Sadye and her biological mother, 2009
Nowadays, fewer domestically adopted kids have to set out on an odyssey to find their parents because open adoptions are becoming the norm—most adoptees know exactly who their biological mother is, and in many cases form a relationship with them. According to the Evan B. Donaldson Adoption Institute, “closed” infant adoptions are now a silver of all adoptions overall (about 5 percent), with 40 percent "mediated" and 55 percent “open." These new customs are changing the way family looks, and with the right policies in place, they could provide a model for transnational adoptions, too.
When I ask her if she is resentful of her mom, Pam, she gives me a decisive “no.” For Sadye, finding her biological mother on her own helped her take control of her identity.
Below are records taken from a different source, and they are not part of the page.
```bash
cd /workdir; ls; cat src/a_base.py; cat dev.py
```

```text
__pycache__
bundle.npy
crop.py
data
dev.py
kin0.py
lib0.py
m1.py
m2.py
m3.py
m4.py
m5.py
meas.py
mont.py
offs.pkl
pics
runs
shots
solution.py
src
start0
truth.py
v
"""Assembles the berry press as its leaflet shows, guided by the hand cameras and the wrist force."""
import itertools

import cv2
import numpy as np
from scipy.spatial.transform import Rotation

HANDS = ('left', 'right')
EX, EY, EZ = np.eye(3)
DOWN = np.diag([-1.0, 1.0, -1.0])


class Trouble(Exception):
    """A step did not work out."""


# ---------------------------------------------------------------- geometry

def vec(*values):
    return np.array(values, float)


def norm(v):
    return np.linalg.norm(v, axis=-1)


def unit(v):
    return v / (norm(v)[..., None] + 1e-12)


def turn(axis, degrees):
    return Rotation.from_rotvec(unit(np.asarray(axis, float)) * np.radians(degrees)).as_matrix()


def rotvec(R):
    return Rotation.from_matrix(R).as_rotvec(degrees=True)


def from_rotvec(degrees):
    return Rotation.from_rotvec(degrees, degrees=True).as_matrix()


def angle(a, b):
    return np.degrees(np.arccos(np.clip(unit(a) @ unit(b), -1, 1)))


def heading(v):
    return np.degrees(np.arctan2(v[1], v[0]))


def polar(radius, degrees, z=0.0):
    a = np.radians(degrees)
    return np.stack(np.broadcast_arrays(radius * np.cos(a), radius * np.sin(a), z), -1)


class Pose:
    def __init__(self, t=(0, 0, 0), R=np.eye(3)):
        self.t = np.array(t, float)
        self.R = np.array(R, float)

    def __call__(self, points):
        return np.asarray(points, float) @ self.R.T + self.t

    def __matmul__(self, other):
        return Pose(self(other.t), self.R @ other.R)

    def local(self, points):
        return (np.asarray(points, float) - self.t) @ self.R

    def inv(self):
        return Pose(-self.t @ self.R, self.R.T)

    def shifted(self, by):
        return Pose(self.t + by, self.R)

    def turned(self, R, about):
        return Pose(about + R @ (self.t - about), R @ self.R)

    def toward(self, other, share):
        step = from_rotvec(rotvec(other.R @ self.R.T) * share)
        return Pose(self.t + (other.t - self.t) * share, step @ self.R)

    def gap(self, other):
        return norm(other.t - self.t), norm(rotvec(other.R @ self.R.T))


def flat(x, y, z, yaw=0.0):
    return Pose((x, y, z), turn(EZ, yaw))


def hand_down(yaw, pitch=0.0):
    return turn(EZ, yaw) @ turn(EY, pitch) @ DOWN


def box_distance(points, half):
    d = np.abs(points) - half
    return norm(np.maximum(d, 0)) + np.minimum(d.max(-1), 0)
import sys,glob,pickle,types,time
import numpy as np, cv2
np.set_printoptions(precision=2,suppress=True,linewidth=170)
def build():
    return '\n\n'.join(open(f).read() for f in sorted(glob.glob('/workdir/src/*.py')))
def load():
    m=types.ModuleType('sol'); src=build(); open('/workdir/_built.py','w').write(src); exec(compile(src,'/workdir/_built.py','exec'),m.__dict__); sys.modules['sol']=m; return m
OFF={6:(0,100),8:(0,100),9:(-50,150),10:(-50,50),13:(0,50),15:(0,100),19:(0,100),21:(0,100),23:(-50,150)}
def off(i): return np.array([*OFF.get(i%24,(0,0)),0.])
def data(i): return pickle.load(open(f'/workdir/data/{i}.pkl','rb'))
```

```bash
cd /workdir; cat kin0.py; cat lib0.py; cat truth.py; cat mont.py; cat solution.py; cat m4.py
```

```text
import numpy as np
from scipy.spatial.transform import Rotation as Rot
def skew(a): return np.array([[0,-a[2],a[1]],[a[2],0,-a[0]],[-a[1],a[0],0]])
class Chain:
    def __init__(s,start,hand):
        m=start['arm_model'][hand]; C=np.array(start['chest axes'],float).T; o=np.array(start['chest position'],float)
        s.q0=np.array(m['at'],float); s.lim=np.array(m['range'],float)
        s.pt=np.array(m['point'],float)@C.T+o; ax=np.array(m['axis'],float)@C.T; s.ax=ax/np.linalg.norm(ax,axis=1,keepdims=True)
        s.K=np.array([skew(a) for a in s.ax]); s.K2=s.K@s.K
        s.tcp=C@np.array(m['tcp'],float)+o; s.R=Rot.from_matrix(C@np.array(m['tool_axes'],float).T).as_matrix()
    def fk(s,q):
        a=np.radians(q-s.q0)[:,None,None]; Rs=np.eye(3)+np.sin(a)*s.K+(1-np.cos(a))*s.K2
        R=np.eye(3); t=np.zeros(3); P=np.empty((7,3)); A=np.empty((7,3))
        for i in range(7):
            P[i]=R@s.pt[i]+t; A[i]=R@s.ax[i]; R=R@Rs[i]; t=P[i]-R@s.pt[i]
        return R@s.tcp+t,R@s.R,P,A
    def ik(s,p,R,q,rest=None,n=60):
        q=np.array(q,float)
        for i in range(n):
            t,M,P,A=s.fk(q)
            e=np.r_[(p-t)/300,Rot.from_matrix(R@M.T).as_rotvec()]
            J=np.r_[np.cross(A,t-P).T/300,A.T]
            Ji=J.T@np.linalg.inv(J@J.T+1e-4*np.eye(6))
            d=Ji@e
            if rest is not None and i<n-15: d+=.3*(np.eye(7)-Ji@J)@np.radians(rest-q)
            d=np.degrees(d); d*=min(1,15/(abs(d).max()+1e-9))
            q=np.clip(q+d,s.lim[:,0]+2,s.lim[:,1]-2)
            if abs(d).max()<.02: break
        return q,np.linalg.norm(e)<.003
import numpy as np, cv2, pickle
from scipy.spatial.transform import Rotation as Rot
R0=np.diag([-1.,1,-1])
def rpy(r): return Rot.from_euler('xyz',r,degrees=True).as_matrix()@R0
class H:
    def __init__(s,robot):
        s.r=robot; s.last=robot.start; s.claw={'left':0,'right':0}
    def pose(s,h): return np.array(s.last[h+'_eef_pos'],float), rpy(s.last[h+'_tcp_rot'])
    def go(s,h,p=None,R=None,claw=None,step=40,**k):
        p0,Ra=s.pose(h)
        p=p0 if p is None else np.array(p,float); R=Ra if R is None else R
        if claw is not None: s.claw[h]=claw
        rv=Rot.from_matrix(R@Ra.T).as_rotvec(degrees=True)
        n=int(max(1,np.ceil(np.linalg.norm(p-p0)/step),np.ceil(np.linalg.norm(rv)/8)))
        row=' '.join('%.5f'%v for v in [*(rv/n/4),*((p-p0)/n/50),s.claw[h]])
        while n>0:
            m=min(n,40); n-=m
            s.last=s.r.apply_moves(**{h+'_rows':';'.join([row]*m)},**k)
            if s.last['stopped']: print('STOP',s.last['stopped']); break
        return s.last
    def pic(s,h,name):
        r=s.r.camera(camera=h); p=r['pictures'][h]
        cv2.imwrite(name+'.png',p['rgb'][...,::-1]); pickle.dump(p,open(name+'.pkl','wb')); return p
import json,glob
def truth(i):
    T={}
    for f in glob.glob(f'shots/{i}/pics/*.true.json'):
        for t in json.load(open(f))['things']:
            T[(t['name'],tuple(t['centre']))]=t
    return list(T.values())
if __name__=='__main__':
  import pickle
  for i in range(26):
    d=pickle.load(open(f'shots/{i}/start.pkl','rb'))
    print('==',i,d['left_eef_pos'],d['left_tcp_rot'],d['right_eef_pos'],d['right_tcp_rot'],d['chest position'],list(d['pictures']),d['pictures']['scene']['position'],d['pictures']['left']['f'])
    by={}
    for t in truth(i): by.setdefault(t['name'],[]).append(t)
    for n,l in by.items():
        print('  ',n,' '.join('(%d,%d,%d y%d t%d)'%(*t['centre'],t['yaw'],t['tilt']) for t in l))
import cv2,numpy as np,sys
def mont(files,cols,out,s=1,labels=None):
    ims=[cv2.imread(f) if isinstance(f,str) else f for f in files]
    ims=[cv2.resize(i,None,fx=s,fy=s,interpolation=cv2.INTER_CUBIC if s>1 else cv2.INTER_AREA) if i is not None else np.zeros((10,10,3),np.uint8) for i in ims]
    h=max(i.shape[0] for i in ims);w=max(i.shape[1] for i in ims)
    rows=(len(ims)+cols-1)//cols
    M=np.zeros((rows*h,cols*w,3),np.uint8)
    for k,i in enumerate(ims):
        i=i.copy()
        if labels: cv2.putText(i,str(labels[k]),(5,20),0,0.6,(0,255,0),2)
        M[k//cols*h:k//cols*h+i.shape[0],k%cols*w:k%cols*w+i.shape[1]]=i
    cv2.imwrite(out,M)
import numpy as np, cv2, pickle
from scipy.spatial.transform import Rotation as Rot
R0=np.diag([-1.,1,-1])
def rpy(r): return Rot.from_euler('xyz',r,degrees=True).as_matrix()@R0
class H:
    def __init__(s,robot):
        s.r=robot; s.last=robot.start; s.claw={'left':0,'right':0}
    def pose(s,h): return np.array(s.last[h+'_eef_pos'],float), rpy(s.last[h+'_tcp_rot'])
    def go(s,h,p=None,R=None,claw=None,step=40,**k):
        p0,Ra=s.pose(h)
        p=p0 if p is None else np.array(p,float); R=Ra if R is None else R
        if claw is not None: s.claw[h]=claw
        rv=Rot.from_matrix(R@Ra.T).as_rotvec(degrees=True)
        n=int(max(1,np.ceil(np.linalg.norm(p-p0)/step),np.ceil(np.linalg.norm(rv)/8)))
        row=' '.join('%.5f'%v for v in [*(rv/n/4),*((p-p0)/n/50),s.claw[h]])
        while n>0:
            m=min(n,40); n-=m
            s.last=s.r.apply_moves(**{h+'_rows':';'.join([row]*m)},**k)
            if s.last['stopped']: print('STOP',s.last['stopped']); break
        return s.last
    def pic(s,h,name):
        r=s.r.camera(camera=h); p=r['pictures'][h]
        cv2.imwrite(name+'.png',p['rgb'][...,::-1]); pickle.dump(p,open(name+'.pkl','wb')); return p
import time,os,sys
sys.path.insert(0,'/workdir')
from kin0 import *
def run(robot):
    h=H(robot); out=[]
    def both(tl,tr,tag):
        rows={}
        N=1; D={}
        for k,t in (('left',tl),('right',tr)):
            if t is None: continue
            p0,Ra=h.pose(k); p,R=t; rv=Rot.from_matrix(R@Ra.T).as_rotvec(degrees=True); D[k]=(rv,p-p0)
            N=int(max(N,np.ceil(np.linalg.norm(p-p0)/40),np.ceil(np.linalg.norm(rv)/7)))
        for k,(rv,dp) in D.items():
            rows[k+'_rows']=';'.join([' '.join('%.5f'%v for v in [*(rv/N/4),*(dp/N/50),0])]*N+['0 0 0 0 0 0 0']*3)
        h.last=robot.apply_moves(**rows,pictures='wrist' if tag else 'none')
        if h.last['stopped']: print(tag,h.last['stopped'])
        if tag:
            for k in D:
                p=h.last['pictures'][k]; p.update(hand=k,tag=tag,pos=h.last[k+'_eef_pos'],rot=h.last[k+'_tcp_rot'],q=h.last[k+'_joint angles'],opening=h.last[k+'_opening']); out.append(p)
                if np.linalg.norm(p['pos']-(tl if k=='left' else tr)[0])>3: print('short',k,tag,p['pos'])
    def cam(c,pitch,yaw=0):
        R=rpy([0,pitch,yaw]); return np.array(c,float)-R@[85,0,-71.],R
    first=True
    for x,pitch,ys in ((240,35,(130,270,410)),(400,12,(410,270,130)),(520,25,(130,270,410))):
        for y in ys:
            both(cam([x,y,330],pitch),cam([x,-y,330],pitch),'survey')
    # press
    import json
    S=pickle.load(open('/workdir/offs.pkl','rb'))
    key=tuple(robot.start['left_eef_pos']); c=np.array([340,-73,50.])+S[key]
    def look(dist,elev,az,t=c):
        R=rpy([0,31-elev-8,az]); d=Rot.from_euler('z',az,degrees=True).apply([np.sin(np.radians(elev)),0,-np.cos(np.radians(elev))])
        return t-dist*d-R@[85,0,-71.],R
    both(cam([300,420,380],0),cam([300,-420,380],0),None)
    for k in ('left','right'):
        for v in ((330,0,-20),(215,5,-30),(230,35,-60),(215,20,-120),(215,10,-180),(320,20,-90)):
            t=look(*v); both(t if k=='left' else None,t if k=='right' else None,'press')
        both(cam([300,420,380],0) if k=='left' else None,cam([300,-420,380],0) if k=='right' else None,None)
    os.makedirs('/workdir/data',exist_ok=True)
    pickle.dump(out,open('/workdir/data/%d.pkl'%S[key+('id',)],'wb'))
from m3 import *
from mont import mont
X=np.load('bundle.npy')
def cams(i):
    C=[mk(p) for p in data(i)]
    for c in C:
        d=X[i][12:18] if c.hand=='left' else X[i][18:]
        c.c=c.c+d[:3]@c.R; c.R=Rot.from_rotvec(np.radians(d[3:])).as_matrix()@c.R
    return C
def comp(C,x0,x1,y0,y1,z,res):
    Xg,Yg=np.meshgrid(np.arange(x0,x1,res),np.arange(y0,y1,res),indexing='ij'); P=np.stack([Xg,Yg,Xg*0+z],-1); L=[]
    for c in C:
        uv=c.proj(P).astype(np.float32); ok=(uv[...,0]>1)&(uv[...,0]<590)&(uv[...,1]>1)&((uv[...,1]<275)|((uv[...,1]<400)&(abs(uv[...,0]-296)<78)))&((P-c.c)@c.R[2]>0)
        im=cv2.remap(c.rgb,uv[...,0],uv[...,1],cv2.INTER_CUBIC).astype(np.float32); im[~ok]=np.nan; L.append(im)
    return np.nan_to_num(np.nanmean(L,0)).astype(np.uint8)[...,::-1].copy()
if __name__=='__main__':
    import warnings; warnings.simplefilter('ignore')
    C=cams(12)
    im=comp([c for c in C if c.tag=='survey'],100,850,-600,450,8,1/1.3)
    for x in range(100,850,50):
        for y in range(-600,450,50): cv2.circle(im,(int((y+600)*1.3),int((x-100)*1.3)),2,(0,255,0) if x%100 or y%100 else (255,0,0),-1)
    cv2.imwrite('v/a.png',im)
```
But perhaps if Sadye had known these details from a young age, if “my mom took some ownership over that culture as if it was her own the same way I took ownership of her [Jewish and Greek] culture,” it might have led to less shame.
It’s hard to fault any good and present parent for not being thoughtful enough. But white parents can make the reality of racism in America easier to talk about. As one adoptee put it to Jones: “You need parents...who can say: ‘You might experience some of this. I’m sorry. We are in this together.' ” When it comes to race, Lee says, “prospective parents and adoptive parents need to be more uncomfortable than comfortable.”
Seven years before she met her biological mother, Sadye stood on the Oberlin College quad with Pam as a prospective student, feeling awkward and out of place, as prospective students tend to feel. A group of students—all women of color—walked right up to her. Her mom made herself scarce and Sadye, then alone with these strangers, remembers feeling instantly at home. One of the women casually asked Sadye, “What are you?” Surprising herself, she replied, “I’m El Salvadorian... but I’m adopted.”
Just like that, it was over. She was “out.”
“And then they said ‘cool’ and the conversation kept going!” she says. It was the first time she’d ever told anyone so openly, so decisively. An immense weight was lifted from her shoulders.
We’re slowly moving away from that stodgy, 1950s idea of adoption and family. But I’m hoping it can move a little faster, so that the next generation of Sadyes will be surrounded by a society of people who consider her normal. I have an intense desire to take away all Sadye’s pain—of not belonging, of feeling ugly, of not knowing where she came from. I imagine what it could have been like for Sadye as a young girl learning Spanish with Pam on a beach in El Salvador. I imagine them devouring pupusas, laughing. I imagine Sadye casually telling her kindergarten friends that she had been adopted from thousands of miles away. And then they say, “cool,” and the conversation keeps going.
Collier Meyerson is a writer and producer living in Brooklyn.